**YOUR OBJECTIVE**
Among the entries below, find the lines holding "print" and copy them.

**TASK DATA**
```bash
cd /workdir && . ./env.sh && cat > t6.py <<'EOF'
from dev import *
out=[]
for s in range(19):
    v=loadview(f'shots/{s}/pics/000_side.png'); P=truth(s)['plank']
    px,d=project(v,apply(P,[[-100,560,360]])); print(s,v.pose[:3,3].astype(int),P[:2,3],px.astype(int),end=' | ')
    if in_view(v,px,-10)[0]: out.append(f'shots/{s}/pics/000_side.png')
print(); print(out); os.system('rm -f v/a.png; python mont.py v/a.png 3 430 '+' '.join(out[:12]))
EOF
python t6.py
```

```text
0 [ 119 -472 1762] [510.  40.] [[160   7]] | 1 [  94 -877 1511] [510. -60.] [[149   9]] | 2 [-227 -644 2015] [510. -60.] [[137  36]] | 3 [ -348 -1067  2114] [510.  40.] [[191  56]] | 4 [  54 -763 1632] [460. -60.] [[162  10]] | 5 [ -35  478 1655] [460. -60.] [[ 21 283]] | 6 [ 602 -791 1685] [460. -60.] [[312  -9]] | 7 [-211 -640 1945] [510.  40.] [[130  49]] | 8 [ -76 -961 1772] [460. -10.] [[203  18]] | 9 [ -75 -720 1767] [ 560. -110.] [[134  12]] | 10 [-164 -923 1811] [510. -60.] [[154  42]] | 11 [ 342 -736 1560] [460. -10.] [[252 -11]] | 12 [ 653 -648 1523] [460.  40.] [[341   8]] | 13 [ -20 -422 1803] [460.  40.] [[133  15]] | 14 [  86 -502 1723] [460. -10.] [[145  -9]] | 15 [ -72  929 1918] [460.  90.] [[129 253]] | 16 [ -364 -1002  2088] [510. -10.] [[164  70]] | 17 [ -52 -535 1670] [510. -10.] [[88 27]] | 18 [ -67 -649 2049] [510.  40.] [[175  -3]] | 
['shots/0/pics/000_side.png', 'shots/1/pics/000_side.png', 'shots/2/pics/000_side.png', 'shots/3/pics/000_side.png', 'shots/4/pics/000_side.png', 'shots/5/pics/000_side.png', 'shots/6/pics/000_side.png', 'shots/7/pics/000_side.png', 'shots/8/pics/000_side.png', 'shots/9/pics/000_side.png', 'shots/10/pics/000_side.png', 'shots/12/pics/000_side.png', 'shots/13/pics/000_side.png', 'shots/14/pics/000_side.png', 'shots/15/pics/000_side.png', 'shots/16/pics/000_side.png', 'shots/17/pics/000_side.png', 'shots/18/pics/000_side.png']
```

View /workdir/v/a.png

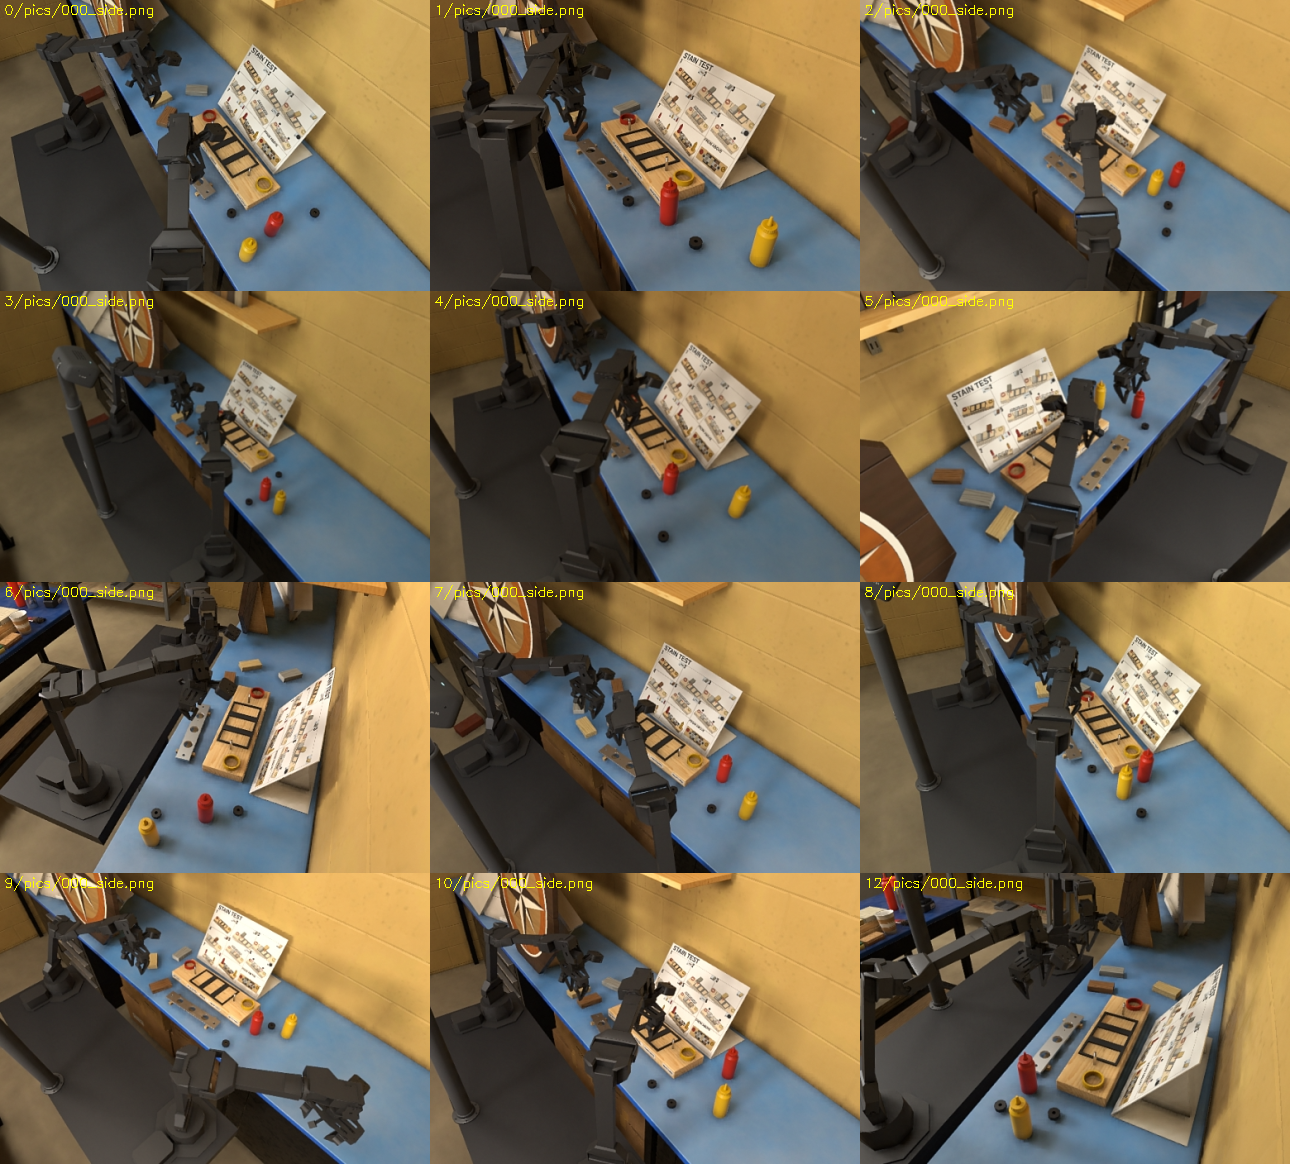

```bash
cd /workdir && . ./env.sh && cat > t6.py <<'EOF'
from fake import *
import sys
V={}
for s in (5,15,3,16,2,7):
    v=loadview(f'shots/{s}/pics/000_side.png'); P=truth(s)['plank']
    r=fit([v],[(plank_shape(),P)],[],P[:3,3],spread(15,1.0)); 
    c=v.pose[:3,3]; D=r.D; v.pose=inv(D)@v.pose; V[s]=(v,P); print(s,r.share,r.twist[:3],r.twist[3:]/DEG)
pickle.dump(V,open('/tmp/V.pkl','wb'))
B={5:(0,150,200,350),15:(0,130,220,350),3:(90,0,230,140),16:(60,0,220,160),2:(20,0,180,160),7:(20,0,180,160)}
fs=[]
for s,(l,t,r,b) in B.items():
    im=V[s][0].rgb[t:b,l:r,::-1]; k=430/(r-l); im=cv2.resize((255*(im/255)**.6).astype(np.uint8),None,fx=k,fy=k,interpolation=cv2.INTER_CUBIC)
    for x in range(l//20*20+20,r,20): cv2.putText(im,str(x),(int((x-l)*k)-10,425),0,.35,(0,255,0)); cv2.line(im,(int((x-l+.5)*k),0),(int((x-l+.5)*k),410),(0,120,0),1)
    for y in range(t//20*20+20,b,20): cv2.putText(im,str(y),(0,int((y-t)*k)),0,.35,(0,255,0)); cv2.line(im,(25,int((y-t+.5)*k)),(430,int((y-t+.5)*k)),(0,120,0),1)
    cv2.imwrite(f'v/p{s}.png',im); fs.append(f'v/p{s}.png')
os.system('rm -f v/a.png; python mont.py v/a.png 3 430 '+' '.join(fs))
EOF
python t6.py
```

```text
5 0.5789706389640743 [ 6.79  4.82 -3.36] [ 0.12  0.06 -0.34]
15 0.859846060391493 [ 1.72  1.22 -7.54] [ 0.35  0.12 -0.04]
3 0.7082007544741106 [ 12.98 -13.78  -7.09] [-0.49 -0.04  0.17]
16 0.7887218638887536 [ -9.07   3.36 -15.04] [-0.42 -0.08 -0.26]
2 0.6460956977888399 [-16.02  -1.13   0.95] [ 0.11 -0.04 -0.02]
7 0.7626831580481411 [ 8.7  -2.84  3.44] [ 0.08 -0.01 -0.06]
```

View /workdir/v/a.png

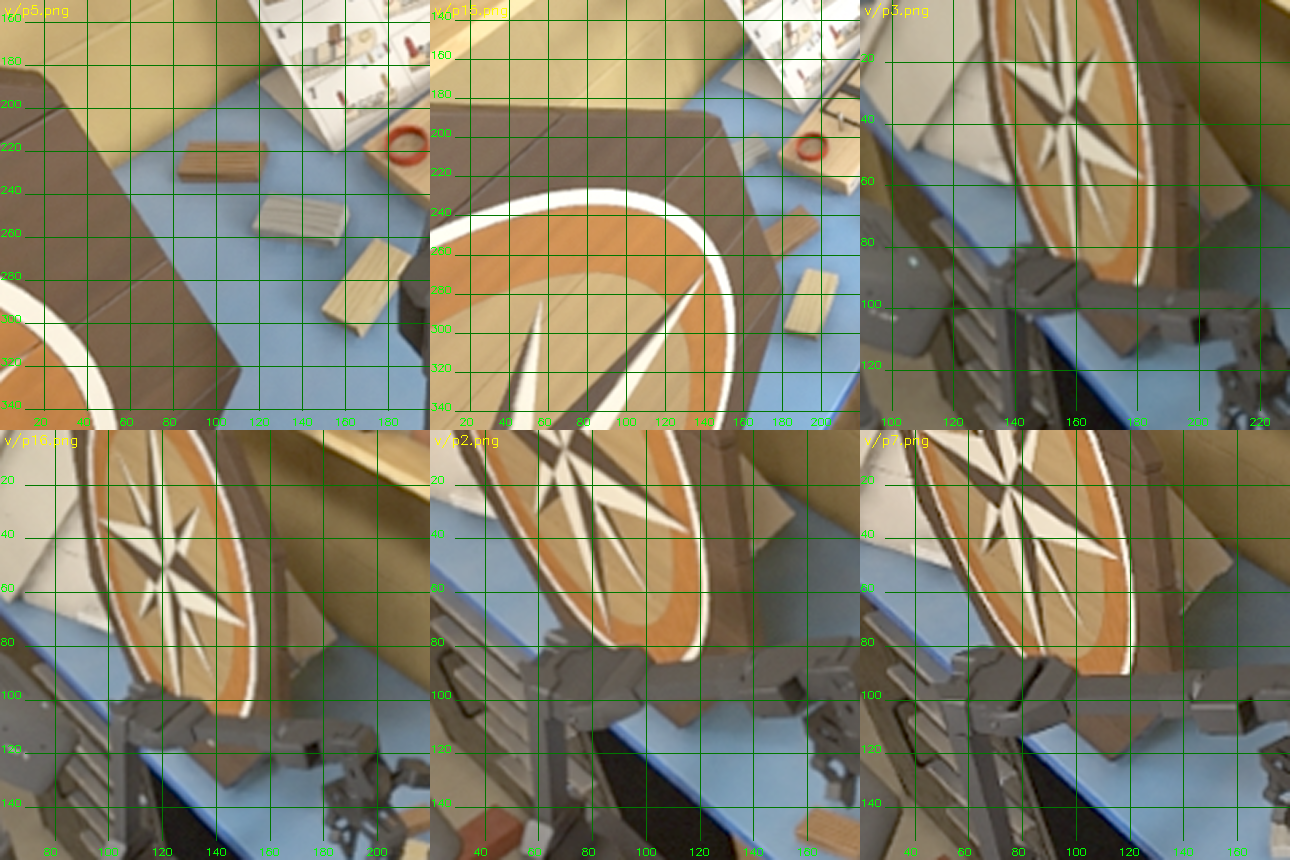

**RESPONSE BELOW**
    px,d=project(v,apply(P,[[-100,560,360]])); print(s,v.pose[:3,3].astype(int),P[:2,3],px.astype(int),end=' | ')
print(); print(out); os.system('rm -f v/a.png; python mont.py v/a.png 3 430 '+' '.join(out[:12]))
    c=v.pose[:3,3]; D=r.D; v.pose=inv(D)@v.pose; V[s]=(v,P); print(s,r.share,r.twist[:3],r.twist[3:]/DEG)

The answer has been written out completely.